I was desperate to tick off some new Munros, after weeks and weeks of bagging lesser hills. Not that I didn't enjoy Corbetts, Grahams ans Subs - quite the opposite! But the ultimate challenge is to complete the M's so with a week off in April, we had hoped to remove (or in this context, I should write remoooooo-ve) a few Munros from our to-do list.
The original idea was to do Cruachan horseshoe, but weather didn't cooperate and despite good forecast, low cloud settled well over the south-west of Scotland. In such conditions, we preferred to climb the easier duo of Munros near Dalmally.
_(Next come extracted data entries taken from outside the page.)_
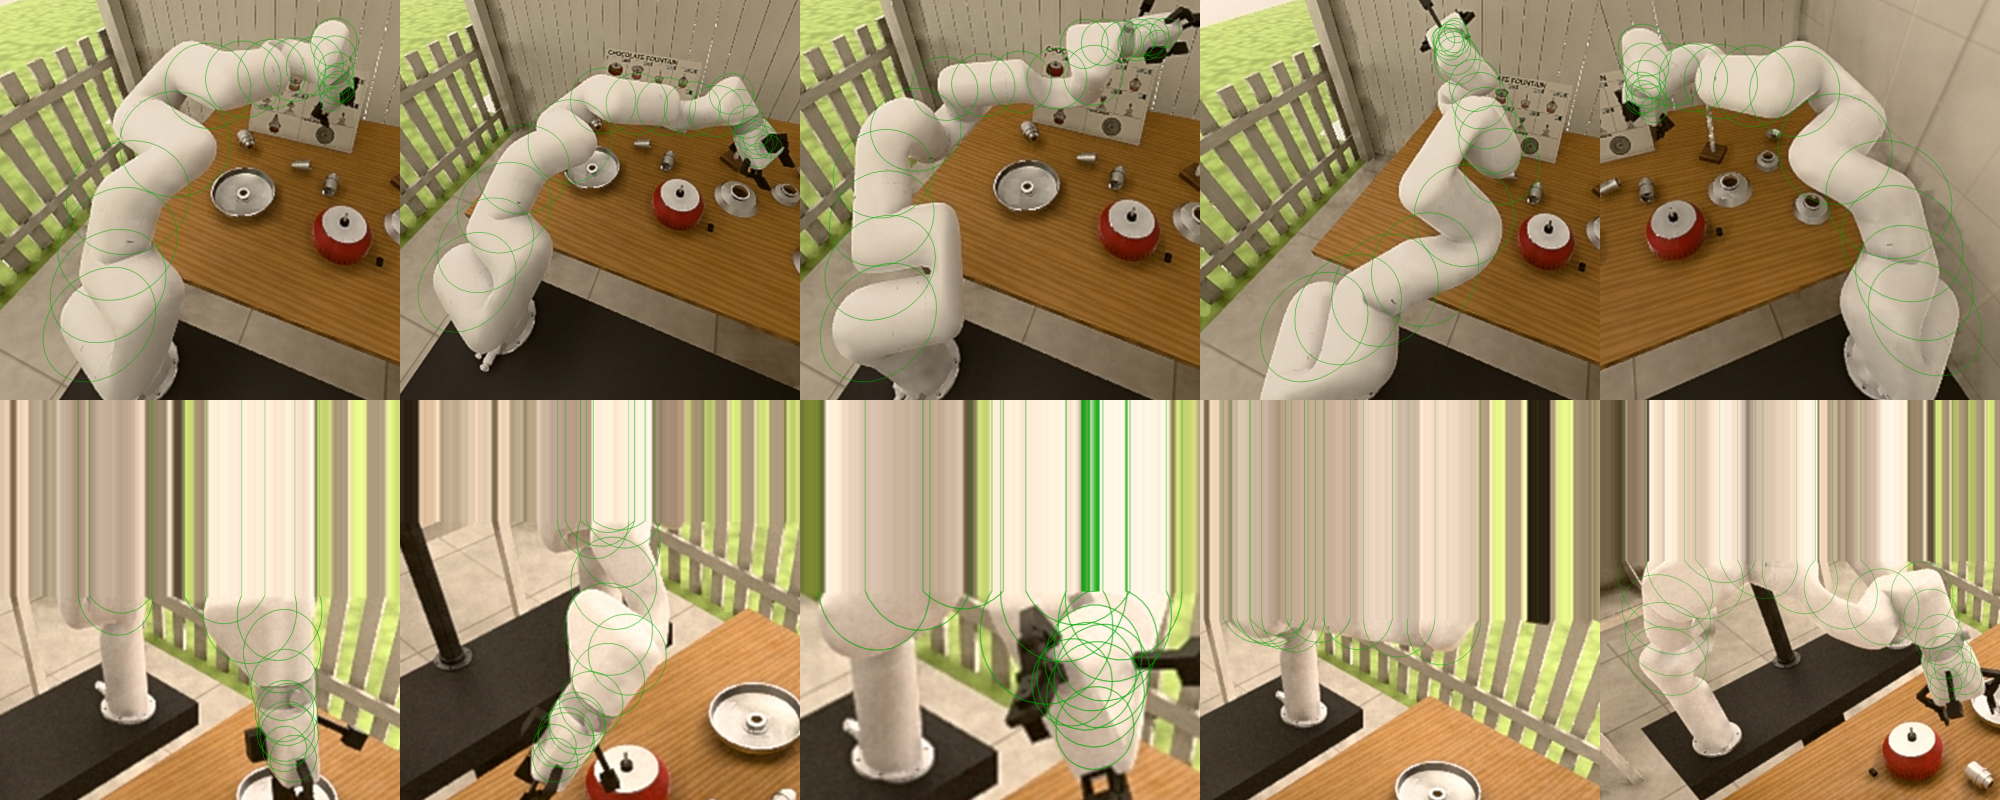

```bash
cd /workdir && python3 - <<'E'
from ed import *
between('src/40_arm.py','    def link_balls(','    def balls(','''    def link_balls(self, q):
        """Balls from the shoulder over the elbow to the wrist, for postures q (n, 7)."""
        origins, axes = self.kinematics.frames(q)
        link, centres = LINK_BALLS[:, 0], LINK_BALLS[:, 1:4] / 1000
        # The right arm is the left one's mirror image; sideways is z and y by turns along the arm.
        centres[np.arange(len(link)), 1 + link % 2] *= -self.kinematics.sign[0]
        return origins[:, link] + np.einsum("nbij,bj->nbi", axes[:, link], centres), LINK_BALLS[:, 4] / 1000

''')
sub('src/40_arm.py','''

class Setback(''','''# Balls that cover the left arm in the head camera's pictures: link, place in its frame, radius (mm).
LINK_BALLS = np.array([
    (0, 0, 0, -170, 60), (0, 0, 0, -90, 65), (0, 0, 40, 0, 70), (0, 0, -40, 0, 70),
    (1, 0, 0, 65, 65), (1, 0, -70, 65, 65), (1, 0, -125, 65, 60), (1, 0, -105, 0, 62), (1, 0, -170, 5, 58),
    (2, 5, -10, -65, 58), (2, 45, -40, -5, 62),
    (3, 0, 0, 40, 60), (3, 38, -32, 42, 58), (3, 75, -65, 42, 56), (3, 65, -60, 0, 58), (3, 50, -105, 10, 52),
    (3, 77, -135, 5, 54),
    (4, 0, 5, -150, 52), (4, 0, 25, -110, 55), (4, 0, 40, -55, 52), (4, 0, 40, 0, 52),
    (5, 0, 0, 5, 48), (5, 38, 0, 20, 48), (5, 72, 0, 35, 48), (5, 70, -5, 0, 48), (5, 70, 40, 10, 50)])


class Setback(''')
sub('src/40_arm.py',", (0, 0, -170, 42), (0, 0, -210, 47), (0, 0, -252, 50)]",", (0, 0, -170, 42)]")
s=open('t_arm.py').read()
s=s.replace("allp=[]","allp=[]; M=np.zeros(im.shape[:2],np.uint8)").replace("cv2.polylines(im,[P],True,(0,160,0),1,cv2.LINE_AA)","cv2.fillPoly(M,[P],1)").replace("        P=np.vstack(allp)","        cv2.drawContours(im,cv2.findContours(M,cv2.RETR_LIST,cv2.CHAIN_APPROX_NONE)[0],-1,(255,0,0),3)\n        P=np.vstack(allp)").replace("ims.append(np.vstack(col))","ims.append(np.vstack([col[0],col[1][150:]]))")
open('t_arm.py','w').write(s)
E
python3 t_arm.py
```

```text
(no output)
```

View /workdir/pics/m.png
We walked the usual route for Beinn a'Chochuill and Beinn Eunaich but anticlockwise, tackling the steep slope up Stob Maol in ascent. Much easier for my poor knees this way!
Nearly three hours in the car left me a bit shaken, but I was also desperate to enjoy the day despite the cloud. We were both full of hope that conditions might improve later on and I even packed in sunscreen (never needed it as things turned out ):
We parked at a small layby just at the very start of B8077 and walked on the tarmac to the entrance to Castles Farm. A good track crosses the pastures and heads up the hillside into Glen Mhoillie:
...but before we were allowed to enter the kingdom of mountains, we had to acquire a permit from the local Moooo-nro guard:
We were nice of course, and very polite so not to upset the beast as it scrutinized us from under its long fringe... Eventually it must have concluded that we looked harmless and it suggested that we were allowed to pass in peace!
Mooo-ve on, pilgrims!
We did. There was next to nothing to see or photograph at the moment as the clag was stubbornly staying low, so we just took off and marched up the farm track:
Low cloud on Stob Daimh:
Zoom to Kilchurn Castle:
WH route suggests going up Beinn a'Chochuill first, but we agreed that the steep ascent to Beinn Eunaich was better tackled up than down, so as soon as we located a small cairn, marking the start of the ascent path, we left the easy track and faced the most annoying part of this circuit:
The slope is grassy, but very steep. It must have rained the night before because the vegetation was wet and we encountered countless balance problems, struggling to stay upright on slippery ground. Higher up, the faint path becomes more obvious but it is badly eroded and we preferred to stick to grass:
At about 500m, the angle eases off and the rest of the climb to the summit is a pleasant walk up grassy-heatherey ground. Or it would be, in better conditions. I guess, the views would be fantastic, too, if we got any, but at 450m or so we entered thick clag and saw nothing all the way to the top.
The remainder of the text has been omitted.